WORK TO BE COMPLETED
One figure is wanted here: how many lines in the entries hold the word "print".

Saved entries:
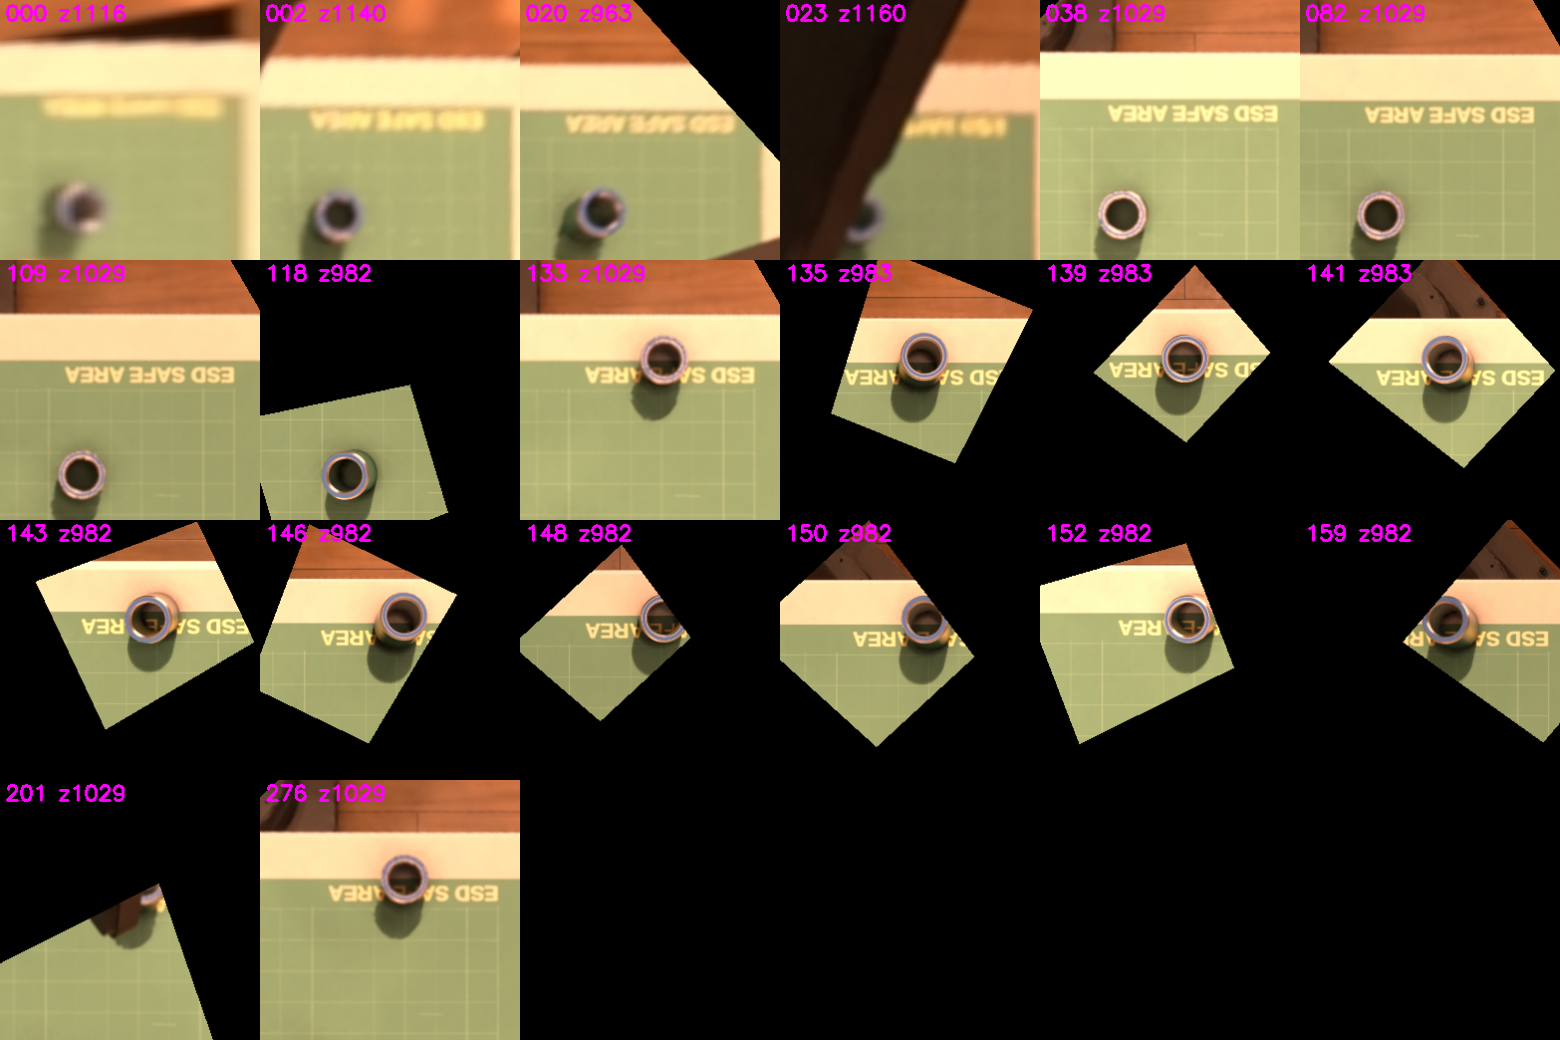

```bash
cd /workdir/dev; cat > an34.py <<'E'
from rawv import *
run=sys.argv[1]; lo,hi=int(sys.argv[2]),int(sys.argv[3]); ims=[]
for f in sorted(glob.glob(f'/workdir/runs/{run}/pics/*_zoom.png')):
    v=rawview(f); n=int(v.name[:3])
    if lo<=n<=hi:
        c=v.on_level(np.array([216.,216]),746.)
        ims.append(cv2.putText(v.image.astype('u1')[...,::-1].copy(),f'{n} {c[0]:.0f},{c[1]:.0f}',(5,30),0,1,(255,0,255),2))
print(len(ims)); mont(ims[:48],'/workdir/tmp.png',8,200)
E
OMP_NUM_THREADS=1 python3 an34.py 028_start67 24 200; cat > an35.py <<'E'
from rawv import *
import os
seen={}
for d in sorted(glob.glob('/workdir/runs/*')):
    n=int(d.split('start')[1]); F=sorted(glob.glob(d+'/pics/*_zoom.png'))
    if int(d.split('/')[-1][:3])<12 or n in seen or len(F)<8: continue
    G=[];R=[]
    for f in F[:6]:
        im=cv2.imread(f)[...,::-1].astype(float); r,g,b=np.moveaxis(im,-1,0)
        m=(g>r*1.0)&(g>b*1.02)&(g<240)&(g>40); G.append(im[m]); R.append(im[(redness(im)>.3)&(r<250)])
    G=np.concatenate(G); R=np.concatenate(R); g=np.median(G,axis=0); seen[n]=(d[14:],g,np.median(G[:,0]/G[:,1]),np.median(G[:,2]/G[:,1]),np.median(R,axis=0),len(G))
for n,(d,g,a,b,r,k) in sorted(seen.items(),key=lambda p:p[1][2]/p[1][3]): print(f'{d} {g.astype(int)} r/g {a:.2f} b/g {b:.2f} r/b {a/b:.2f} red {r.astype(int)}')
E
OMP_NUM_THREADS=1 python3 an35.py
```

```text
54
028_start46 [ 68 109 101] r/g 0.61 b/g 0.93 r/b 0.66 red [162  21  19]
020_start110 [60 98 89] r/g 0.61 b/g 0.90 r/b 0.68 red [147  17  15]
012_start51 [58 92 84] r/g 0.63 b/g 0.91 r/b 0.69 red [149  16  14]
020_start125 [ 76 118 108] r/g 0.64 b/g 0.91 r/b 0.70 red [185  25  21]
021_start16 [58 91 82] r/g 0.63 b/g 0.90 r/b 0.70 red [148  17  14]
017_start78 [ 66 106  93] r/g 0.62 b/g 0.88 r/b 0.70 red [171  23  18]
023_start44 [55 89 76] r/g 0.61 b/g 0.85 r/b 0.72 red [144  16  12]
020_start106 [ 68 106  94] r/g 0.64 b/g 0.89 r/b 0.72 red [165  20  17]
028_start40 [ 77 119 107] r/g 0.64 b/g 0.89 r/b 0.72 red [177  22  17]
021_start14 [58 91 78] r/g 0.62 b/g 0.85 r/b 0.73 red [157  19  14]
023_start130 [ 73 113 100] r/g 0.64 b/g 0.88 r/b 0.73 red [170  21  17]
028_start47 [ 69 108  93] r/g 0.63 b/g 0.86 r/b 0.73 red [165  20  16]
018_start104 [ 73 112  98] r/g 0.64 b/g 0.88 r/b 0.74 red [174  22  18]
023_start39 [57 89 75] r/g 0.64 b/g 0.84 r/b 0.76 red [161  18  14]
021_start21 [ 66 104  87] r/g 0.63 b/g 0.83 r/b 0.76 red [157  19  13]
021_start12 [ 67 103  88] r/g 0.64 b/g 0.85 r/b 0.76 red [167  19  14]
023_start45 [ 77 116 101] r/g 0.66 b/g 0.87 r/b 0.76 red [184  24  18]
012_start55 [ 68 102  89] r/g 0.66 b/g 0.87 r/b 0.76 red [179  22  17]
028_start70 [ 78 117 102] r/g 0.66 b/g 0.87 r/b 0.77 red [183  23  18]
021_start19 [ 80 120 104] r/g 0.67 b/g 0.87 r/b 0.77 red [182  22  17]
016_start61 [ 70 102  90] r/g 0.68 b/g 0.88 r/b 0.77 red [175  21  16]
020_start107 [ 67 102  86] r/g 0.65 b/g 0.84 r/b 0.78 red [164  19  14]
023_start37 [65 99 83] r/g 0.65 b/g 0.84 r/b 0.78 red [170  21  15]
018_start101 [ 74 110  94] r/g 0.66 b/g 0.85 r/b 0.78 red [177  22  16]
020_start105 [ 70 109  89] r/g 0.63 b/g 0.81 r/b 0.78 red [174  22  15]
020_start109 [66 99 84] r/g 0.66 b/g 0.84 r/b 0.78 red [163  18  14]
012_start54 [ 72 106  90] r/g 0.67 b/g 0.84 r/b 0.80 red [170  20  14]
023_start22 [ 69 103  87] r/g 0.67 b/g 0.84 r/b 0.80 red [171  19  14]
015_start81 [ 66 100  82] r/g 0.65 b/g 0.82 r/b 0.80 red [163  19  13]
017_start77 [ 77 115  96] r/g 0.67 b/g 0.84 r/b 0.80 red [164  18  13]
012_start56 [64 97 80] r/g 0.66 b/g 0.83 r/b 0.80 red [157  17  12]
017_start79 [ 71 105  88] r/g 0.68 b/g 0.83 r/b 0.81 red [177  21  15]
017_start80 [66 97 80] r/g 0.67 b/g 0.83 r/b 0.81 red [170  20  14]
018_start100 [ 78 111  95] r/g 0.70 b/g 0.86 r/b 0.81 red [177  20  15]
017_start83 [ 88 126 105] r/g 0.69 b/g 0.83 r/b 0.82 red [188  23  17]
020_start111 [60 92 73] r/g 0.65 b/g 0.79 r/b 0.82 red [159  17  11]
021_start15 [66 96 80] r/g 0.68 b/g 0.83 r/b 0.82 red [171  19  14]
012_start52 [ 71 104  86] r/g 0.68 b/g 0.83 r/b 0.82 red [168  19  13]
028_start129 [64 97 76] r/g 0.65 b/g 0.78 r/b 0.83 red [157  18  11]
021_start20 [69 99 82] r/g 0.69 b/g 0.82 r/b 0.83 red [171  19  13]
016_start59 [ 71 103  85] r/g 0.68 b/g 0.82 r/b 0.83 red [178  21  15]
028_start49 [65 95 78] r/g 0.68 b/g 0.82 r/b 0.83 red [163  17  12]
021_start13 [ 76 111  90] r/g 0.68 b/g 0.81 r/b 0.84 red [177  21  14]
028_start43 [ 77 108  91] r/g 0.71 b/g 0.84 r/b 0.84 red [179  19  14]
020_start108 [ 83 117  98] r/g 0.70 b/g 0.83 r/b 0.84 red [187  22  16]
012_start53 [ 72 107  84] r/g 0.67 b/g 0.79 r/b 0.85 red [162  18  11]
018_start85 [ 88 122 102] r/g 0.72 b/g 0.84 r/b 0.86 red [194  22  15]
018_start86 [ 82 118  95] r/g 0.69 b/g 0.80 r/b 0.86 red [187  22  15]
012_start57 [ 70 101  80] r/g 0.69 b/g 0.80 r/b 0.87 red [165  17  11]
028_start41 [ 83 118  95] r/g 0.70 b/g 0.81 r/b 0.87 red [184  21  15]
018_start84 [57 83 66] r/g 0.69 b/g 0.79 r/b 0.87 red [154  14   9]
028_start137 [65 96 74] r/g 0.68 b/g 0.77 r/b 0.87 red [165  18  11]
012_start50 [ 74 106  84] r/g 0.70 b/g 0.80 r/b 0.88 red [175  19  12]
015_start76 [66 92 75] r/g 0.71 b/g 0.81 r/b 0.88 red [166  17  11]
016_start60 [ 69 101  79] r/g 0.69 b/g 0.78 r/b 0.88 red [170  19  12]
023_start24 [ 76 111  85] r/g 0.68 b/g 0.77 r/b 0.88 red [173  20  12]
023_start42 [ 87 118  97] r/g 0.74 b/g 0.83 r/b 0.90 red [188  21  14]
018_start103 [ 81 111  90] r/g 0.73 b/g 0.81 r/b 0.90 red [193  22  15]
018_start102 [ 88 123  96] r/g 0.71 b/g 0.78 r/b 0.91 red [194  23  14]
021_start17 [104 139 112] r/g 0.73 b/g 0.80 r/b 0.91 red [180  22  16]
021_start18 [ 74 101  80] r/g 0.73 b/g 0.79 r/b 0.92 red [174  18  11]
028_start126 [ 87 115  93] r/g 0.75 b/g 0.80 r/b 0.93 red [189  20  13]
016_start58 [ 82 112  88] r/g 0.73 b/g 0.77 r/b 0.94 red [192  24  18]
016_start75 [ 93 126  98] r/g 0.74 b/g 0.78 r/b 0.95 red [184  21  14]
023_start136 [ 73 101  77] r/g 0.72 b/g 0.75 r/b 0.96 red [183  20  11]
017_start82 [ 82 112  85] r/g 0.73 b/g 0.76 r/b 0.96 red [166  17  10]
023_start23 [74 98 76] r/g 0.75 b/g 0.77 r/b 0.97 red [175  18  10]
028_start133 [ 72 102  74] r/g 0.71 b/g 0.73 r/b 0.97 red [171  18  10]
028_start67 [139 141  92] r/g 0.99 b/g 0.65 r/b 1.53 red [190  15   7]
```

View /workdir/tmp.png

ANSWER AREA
2